A expectativa é grande para o lançamento do filme. Por conta da pandemia, inicialmente vamos fazer o circuito de festivais ainda no formato online durante o ano de 2021 e a ideia é fazer em 2022 o lançamento do filme nos cinemas, de forma presencial, e em seguida na televisão no canal CineBrasilTV. Nossa ideia é realizar o lançamento do TOADA PARA JOSÉ SIQUEIRA nos cinemas no primeiro semestre de 2022 na Paraíba (João Pessoa, Campina Grande e interior), Recife, Rio de Janeiro, Salvador e São Paulo mas ainda estamos buscando recursos para podermos realizar essa distribuição do filme. Pretendemos estabelecer um contato junto ao Governo do Estado da Paraíba para fortalecer a distribuição do filme no estado estimulando a circulação da vida e da obra do maestro apresentados no filme nas escolas, universidades, bibliotecas, espaços culturais e demais locais em que a cultura e a educação estejam presentes.

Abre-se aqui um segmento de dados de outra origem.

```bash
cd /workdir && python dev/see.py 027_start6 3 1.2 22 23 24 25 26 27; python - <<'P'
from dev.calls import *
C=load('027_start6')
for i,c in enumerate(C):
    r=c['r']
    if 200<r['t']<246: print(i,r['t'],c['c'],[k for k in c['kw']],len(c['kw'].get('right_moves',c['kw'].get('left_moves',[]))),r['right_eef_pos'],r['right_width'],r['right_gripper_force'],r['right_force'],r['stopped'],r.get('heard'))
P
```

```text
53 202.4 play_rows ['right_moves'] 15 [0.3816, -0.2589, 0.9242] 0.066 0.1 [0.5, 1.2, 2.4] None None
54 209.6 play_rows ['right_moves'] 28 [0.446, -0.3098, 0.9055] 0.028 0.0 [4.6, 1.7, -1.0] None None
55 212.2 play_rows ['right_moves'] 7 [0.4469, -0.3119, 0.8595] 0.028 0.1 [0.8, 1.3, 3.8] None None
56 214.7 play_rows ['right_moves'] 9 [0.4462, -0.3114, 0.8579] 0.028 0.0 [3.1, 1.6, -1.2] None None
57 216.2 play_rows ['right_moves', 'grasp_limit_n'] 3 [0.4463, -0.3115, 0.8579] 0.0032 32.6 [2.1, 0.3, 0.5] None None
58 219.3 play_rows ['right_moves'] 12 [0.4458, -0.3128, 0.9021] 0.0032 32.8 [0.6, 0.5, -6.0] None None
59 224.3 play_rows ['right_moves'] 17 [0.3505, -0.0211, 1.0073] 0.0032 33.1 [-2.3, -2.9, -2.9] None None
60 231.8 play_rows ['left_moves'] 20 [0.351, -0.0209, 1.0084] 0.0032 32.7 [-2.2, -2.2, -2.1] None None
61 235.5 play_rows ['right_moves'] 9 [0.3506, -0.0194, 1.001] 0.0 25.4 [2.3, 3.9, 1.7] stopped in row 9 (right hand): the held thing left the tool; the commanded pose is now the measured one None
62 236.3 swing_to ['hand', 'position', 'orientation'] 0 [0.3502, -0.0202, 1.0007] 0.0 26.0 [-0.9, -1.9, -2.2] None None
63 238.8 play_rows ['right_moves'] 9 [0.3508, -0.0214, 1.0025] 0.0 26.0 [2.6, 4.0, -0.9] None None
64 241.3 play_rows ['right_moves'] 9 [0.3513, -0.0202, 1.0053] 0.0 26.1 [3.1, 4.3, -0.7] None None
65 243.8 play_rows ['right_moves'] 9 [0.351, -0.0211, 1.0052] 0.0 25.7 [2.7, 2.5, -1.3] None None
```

A distribuição nas salas será pautada por uma campanha de impacto social e circuito de difusão social, para ampliação e formaçãode público. O lançamento nos cinemas, televisão e a circulação ampliada prentendem, inicialmente, contemplar os seguintes objetivos: Homenagear e fortalecer a memória histórica do maestro, bem como de seu legado na relação entre música, educação, cultura e desenvolvimento social. Articular, em torno do filme, uma rede de jovens músicos que integram projetos de desenvolvimento social por meio da música, usando o cinema para visibilizar essas iniciativas. A distribuição prevê que o filme circule para além das janelas tradicionais – cinema, televisão, plataformas de VOD, Drive In – em uma estratégia integrada com a campanha de impacto. Essa campanha será desenvolvida em parceria com organizações que já atuam na intersecção entre música, educação e desenvolvimento social. Junto ao lançamento comercial nos cinemas, será articulado um circuito de difusão social, gratuito, em diversos espaços com rodas de conversa e debates com artistas, músicos, lideranças juvenis, jornalistas, formadores de opinião e comunidades escolares e universitárias. Esse circuito será híbrido – composto por sessões presenciais e online, seguidas de bate-papo, rodas de conversa e debates – e desenhado oportunamente entre a distribuidora Taturana e as organizações parceiras da campanha.